Время, проведенное в Ахене, чуть более года, оказалось суматошным и дорогостоящим. Бисмарк манкировал службой, часто прогуливал и дважды (по меньшей мере) влюблялся. В июне 1836 года он писал Бернхарду о поездке с группой англичан:
...
«Поездка доставила мне большое удовольствие, но стоила кучу денег… Если дома не сжалятся и не пришлют воздаяния, то не знаю, как я выйду из этого положения. Жить здесь без денег невозможно»66.
Энгельберг, опубликовавший двухтомную биографию Бисмарка в Германской Демократической Республике за пять лет до Галля, использовал десять писем Бисмарка, относящихся к периоду между 30 июня 1836 и 19 июля 1837 года и не вошедших в «Полное собрание». В них герой германского объединения предстает в менее привлекательном виде. Прежде всего бросается в глаза то, как он нещадно эксплуатировал своего патрона графа Адольфа Генриха фон Арнима-Бойценбурга. Граф родился в Берлине 10 апреля 1803 года, и его возвышение в администрации Пруссии было стремительным. В возрасте тридцати лет он уже стал Regierungsprsident(президентом – губернатором провинции), заняв пост, означавший вершину в карьере прусского чиновника, а в тридцать три года возглавил администрацию Ахена.
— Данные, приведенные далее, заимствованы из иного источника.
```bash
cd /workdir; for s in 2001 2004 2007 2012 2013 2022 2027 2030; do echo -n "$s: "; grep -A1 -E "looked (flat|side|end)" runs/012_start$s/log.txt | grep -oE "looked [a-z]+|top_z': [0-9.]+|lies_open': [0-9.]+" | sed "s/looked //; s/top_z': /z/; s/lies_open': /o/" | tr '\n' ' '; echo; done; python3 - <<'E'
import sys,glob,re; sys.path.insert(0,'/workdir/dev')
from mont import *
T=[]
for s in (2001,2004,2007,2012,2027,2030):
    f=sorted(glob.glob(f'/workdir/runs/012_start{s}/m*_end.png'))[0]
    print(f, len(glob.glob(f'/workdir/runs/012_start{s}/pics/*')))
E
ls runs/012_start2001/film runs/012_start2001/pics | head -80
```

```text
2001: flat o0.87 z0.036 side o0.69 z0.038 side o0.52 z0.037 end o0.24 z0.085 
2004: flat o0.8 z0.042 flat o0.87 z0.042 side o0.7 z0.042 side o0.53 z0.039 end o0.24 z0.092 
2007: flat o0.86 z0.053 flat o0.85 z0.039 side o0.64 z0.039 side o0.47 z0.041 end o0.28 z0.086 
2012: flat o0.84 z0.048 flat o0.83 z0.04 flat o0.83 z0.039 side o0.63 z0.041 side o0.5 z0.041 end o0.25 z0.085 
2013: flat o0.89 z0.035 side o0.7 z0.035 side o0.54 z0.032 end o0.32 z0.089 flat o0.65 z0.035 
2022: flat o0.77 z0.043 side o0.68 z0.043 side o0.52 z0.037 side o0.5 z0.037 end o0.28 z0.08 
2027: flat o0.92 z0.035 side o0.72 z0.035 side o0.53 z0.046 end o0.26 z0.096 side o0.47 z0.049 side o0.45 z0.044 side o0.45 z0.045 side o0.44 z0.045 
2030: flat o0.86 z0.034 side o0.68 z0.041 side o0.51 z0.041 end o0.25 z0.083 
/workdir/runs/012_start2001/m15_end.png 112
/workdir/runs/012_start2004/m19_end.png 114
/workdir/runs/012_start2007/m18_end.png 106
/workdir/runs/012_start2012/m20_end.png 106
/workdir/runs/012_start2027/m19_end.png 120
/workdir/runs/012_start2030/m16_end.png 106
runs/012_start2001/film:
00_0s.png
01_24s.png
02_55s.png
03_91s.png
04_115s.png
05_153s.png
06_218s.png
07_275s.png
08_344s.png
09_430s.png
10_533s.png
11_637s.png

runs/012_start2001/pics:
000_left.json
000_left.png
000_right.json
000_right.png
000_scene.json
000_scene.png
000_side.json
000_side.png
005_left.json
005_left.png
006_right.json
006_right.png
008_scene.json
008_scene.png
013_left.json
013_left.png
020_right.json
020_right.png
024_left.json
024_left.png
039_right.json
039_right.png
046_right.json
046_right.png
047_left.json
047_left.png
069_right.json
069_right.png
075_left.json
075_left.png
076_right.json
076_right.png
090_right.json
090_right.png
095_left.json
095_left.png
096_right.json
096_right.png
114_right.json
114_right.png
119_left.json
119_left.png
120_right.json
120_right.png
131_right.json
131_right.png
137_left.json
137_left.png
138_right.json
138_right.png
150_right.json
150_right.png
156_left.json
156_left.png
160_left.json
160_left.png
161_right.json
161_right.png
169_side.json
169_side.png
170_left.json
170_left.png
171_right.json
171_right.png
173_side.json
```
Позднее граф вошел в правительство и какое-то время был премьер-министром – в смутный период революции 1848 года67. Как мы увидим дальше, к 1864 году у него появились «сомнения» в отношении политики своего клиента. В 1836 году граф еще был очень покладистым. Он благоволил Бисмарку, позволял ему менять занятия с учетом его «желания встать на путь дипломатической карьеры», чего были лишены другие стажеры68. Этот «путь», как мы помним, ему преградил министр иностранных дел Ансийон.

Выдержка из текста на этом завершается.